How To Calculate Poisson's Ratio

Engineers often need to observe how different objects respond to forces or pressures within real-world situations. One such observation is how the length of an object expands or contracts under the application of a force.

This physical phenomenon is known as strain and is defined as the change in length divided by the total length. ​Poisson's ratio​ quantifies the change in length along two orthogonal directions during the application of a force. This quantity can be calculated using a simple formula.

​Poisson's ratio​ is the ratio of the relative contraction strain (that is, the transverse, lateral or radial strain) ​perpendicular to​ the applied load to the relative extension strain (that is, the axial strain) ​in the direction of​ the applied load. Poisson's ratio can be expressed as

\(\mu=-\frac{\epsilon_t}{\epsilon_l}\)

where μ = Poisson's ratio, ε_t = transverse strain (m/m, or ft/ft) and ε_l = longitudinal or axial strain (again m/m or ft/ft).

Young's modulus and Poisson's ratio are among the most important quantities in the area of stress and strain engineering.
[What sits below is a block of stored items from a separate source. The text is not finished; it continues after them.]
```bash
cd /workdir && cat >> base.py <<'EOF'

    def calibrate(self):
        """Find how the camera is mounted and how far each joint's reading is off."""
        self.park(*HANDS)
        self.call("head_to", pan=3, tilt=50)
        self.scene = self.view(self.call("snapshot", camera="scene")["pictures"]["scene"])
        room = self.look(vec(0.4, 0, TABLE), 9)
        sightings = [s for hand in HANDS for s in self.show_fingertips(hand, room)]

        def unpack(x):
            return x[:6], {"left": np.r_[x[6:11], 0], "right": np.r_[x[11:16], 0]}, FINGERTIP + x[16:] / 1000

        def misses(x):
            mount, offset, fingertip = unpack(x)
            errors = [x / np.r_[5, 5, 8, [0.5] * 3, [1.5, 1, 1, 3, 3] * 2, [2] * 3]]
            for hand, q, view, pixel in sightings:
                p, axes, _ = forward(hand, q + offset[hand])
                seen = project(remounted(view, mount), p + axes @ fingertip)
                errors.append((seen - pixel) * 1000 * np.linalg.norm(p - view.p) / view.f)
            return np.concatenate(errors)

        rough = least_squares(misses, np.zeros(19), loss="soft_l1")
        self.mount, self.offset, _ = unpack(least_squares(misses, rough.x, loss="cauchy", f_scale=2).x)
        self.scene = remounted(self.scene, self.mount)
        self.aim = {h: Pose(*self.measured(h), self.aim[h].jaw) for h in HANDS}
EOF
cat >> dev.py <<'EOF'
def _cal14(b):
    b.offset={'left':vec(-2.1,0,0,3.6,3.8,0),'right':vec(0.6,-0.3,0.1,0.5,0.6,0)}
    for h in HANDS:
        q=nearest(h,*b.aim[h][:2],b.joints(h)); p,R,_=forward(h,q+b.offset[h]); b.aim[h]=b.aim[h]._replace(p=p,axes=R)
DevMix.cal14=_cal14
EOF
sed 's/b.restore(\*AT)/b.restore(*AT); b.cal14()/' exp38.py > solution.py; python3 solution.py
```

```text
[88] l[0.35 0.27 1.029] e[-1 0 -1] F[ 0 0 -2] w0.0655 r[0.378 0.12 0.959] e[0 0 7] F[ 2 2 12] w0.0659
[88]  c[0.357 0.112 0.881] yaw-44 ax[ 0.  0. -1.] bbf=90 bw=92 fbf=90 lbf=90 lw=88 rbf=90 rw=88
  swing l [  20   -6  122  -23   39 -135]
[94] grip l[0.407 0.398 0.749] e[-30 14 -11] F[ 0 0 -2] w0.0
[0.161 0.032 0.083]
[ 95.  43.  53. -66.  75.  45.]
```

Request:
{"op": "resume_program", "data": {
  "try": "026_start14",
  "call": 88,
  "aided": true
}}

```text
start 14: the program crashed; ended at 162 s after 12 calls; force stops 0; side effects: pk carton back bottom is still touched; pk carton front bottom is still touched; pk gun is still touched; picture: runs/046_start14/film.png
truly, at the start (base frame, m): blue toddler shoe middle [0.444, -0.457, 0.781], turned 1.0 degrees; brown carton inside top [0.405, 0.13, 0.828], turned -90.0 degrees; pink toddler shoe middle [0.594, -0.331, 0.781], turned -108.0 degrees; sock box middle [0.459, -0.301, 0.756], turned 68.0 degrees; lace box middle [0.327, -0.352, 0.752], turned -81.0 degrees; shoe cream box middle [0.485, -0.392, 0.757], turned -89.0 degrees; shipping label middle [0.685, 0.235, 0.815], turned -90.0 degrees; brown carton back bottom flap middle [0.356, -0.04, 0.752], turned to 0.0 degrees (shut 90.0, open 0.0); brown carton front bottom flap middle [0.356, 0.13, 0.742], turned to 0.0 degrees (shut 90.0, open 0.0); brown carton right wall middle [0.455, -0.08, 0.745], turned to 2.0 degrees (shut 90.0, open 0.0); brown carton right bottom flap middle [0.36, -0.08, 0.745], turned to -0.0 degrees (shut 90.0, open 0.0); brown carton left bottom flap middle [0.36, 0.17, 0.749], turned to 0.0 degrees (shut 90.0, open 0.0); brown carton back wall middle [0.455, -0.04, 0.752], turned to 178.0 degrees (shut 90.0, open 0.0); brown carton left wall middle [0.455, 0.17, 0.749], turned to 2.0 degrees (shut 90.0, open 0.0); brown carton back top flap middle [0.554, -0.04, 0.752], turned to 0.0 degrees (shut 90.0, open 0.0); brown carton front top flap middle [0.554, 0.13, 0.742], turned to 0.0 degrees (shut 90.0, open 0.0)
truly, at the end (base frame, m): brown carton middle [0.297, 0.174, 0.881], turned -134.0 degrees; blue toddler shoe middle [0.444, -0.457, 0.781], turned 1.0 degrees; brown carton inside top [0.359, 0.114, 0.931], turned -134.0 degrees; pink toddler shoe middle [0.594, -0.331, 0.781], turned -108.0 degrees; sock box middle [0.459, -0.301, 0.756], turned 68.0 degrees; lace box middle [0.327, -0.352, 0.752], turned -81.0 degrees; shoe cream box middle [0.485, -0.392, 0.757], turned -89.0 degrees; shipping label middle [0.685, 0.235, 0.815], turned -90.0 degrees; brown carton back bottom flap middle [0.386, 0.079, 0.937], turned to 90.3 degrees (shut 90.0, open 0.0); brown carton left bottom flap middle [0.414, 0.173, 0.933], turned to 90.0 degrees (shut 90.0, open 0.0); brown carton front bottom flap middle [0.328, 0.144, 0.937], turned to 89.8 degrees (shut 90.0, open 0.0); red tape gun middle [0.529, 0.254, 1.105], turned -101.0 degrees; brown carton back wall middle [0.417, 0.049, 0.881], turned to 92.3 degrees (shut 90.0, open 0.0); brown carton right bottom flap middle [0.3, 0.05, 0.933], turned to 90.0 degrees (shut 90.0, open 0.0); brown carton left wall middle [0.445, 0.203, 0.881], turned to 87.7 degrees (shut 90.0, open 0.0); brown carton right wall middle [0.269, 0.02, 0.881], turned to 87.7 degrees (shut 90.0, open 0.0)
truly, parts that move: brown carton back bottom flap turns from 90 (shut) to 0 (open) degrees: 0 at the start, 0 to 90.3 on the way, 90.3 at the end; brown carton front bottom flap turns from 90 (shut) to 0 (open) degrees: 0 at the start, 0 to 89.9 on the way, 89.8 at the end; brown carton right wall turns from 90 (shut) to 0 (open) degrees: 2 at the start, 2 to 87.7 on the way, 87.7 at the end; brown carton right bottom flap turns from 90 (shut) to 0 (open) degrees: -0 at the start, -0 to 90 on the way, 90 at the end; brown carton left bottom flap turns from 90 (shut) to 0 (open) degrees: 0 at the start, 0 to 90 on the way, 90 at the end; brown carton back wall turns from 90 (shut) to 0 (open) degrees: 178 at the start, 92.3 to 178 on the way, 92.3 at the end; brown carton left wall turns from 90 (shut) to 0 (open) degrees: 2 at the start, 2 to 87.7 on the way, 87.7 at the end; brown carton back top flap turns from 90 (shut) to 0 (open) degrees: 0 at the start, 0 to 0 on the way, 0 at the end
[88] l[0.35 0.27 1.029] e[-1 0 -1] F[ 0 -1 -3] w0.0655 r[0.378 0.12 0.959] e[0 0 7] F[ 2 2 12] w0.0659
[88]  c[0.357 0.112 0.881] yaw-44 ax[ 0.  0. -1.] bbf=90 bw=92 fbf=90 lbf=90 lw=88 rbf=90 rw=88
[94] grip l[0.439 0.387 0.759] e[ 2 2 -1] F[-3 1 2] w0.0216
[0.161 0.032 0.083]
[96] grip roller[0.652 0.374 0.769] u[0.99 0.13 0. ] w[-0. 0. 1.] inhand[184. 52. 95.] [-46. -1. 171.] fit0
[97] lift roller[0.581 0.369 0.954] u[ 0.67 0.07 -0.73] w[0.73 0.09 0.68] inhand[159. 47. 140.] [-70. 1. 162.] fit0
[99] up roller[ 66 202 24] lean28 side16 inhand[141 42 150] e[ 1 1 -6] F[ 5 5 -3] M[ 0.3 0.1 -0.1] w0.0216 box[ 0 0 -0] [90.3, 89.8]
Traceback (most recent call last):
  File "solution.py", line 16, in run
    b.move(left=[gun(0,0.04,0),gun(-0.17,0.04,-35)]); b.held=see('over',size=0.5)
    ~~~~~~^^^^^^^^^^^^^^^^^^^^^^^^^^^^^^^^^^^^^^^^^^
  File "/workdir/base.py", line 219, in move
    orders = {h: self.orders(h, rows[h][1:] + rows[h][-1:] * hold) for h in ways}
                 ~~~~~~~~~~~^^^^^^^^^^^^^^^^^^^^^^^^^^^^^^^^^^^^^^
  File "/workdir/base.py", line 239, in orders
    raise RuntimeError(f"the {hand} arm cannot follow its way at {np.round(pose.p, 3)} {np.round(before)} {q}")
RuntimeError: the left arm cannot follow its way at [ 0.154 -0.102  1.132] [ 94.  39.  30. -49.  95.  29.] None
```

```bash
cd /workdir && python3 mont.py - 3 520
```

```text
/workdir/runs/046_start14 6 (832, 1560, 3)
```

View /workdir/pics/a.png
1. Poisson's Ratio Strength of Materials

Think about how a force exerts strain along two orthogonal directions of an object. When a force is applied to an object, it gets shorter along the direction of the force (longitudinal) but gets longer along the orthogonal (transverse) direction. For example, when a car drives over a bridge, it applies a force to the bridge's vertical supporting steel beams. This means that the beams get a bit shorter as they are compressed in the vertical direction but get a bit thicker in the horizontal direction.

2. Longitudinal Strain

Calculate the longitudinal strain, ε_l, using the formula

\(\epsilon_l=-\frac{dL}{L}\)

where dL is the change in length along the direction of force, and L is the original length along the direction of the force. Following the bridge example, if a steel beam supporting the bridge is approximately 100 meters tall, and the change in length is 0.01 meters, then the longitudinal strain is

\(\epsilon_l=-\frac{0.01}{100}=-0.0001\)

Because strain is a length divided by a length, the quantity is dimensionless and has no units. Note that a minus sign is used in this length change, as the beam is getting shorter by 0.01 meters.

3. Transverse Strain

Calculate the transverse strain, ε_t, using the formula

\(\epsilon_t=\frac{dL_t}{L_t}\)

where dL_t is the change in length along the direction orthogonal to the force, and L_t is the original length orthogonal to the force. Following the bridge example, if the steel beam expands by approximately 0.0000025 meters in the transverse direction and its original width was 0.1 meters, then the transverse strain is

\(\epsilon_t=\frac{0.0000025}{0.1}=0.000025\)

4. Deriving the Formula

Write down the formula for Poisson's ratio​.​ Again, note that Poisson's ratio is dividing two dimensionless quantities, and therefore the result is dimensionless and has no units. Continuing with the example of a car going over a bridge and the effect on the supporting steel beams, the Poisson's ratio in this case is

\(\mu = -\frac{0.000025}{-0.0001}=0.25\)

This is close to the tabulated value of 0.265 for cast steel.

Most everyday building materials have a μ in the range of 0 to 0.50. Rubber is close to the high end; lead and clay are both over 0.40. Steel tends to be closer to 0.30 and iron derivatives lower still, in the 0.20 to 0.30 range. The lower the number, the less amenable to "stretching" forces the material in question tends to be.